How To Create Personas for Goal Driven Development

artist creating personas

How do we create personas?

We mentioned the creation of personas in our overview of the interaction design process. In this post we will talk in more detail about how to create them. We will cover identification and prioritization of the personas, defining the practical and personal goals for the personas, and creating the anecdotal stories that give each persona an identity against which we can make design decisions. Scenarios are also defined for the primary personas, which drive the creation of the functional requirements specification.

Identifying the personas

The first step is to identify who all the users of the application will be. For enterprise or corporate (internal use) software, this process is pretty straightforward. Identify the roles that are expected to interact with the software (sales, tech support, accounting, engineering, etc). Then figure out if there is a homogenous population within each role.

call center rep

For example, tech support may have tier-one support (users who are measured on call-throughput, and start with “is the computer turned on?” questions) personnel and tier-two personnel (the people tier-one support calls in <5% of their calls, when the tasks are too complex or too involved for them to resolve). Tier-two support people may have a very different interaction with the software, as the problems they are addressing have already been vetted (and probably don’t have an answer in the online database).

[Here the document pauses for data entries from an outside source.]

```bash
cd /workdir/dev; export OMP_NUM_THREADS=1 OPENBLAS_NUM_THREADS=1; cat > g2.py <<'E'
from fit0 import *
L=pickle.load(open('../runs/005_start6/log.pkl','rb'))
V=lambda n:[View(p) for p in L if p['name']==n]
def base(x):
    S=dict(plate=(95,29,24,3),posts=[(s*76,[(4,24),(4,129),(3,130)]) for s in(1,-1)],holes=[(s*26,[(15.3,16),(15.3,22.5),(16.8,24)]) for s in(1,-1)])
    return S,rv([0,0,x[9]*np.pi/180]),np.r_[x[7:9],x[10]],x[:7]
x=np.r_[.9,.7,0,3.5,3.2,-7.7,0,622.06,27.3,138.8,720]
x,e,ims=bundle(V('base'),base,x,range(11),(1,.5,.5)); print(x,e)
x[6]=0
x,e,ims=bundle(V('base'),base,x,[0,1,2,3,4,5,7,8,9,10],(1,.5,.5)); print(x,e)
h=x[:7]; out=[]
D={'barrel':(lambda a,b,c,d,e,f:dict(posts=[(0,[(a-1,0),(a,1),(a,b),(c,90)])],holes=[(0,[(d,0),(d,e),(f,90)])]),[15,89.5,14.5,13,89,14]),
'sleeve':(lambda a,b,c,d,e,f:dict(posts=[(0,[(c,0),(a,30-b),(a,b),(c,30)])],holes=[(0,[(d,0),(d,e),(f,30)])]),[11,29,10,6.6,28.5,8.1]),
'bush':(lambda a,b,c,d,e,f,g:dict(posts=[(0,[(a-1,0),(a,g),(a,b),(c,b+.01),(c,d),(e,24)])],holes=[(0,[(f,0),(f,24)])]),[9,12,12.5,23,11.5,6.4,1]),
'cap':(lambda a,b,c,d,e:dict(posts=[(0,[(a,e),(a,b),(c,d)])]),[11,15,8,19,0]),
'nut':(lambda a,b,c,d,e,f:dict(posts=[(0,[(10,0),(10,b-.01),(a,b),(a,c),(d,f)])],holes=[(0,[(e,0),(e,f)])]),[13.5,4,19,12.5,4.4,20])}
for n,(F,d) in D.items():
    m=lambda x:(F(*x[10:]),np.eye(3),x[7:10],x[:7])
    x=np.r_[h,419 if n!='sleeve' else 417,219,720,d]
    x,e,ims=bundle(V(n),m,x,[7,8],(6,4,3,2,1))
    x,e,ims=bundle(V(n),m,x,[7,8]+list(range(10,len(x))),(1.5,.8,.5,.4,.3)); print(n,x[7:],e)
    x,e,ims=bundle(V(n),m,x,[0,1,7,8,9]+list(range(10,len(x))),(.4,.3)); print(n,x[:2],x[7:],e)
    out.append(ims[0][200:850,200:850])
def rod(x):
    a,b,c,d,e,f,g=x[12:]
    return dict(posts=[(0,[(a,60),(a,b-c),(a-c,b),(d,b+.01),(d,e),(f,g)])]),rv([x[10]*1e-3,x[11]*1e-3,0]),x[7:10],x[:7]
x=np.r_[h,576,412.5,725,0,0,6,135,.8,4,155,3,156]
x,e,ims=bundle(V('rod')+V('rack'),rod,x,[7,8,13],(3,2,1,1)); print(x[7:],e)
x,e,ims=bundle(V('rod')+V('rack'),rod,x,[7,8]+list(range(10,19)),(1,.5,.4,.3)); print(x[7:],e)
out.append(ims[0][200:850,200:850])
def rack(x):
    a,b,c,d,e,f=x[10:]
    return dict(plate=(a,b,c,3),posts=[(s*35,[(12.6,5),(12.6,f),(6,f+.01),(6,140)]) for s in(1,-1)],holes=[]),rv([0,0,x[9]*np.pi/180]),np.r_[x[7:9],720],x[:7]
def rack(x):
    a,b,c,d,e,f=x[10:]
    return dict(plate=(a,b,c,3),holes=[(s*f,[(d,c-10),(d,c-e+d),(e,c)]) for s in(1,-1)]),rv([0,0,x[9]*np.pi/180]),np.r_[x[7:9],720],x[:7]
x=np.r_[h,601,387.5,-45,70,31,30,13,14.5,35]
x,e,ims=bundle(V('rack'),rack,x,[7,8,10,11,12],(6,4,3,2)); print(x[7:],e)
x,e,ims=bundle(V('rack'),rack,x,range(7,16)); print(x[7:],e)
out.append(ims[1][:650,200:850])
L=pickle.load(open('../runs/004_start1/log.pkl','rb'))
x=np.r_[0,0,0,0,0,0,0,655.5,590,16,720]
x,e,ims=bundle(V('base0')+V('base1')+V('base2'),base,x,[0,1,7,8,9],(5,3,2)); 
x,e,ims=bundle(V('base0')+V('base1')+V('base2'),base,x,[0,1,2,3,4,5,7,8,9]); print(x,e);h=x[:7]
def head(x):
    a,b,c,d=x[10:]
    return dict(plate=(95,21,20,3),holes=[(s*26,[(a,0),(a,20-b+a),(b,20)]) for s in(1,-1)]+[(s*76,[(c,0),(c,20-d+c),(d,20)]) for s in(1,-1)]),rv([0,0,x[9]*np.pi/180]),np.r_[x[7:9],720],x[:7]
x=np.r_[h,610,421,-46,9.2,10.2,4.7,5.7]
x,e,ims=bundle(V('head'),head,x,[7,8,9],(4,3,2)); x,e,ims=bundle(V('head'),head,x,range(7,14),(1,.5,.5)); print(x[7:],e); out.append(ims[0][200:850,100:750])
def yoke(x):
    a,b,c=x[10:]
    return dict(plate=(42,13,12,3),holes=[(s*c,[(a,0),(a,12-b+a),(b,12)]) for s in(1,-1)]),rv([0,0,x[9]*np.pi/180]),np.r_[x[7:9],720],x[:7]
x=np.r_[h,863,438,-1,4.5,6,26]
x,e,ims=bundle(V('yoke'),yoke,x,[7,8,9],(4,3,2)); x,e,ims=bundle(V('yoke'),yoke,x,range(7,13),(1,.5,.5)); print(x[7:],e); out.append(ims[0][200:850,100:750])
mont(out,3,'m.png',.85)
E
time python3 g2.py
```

The tier-one folks may have interactions that are primarily customer-relations and look-up-the-answer scenarios. The tier-two folks have much more of a trouble-shooting role, and may primarily do external research to find solutions, and also add new solutions to the database of known solutions. If the roles are significantly different, then create seperate personas for each.

Defining the practical goals

The practical goals for a persona are the goals that our representative user needs to accomplish for his employer. The employer has corporate goals, and an individual persona will have a set of relevant to them practical goals that represent how they help achieve the corporate goals. Gaining market share, increasing profitability, and growing profitability are all great corporate goals. These goals, however, are too nebulous to be actionable.

Our tier-one support person, call him Jim Turney, may have a practical goal of handling 15 support calls per hour. Our tier-two support person may have a goal of addressing 90% of her calls without deferring to tier-three support.

Defining the personal goals

The personal goals of each persona represent the motivations of the individual. These goals are distinct from corporate or practical goals. “Don’t feel stupid” and “Get a promotion” are personal goals. These goals help to identify the individual, and provide insights to the designers that help them design the most intuitive, usable interfaces for the application. All users are not created equal, so it is imperative that we capture the essence of the persona using the computer before attempting to design the perfect user interface for her.

Defining scenarios

Each persona will have a set of scenarios that represent the activities that they perform with the software we’re designing. We don’t capture every activity that the user performs, only those that involve interaction with the software. The frequency of occurance of the scenario is represented by classifying the scenario as daily-use, necessary-use (infrequent, but required), or edge-case (very unlikely to occur).

We previously explained the categories as follows:

  • The edge cases are immediately discarded by the interaction designer – these happen so infrequently that the penalty of enabling them outweighs the benefit. The penalties are not just measured in implementation costs, but costs to the user of having to understand, ignore, or otherwise work around the added capabilities needed to support the edge cases.
  • Necessary use scenarios are scenarios that must happen, but happen very infrequently. The requirements specification will include the functional capabilities needed to support these scenarios. Interaction design effort will not be spent on optimizing these scenarios, however. The theory is that since they are so infrequent, users will tolerate whatever implementation exists to make them happen.
  • Daily use scenarios are the ones that the primary persona performs most often. Most users will have one or two daily-use scenarios. More than three is rare according to Cooper. This is where new users must get up to speed the fastest, benefits from good design are reaped the most, and the lion’s share of interaction design effort is applied.

The daily-use and necessary-use scenarios drive the functional requirements specification.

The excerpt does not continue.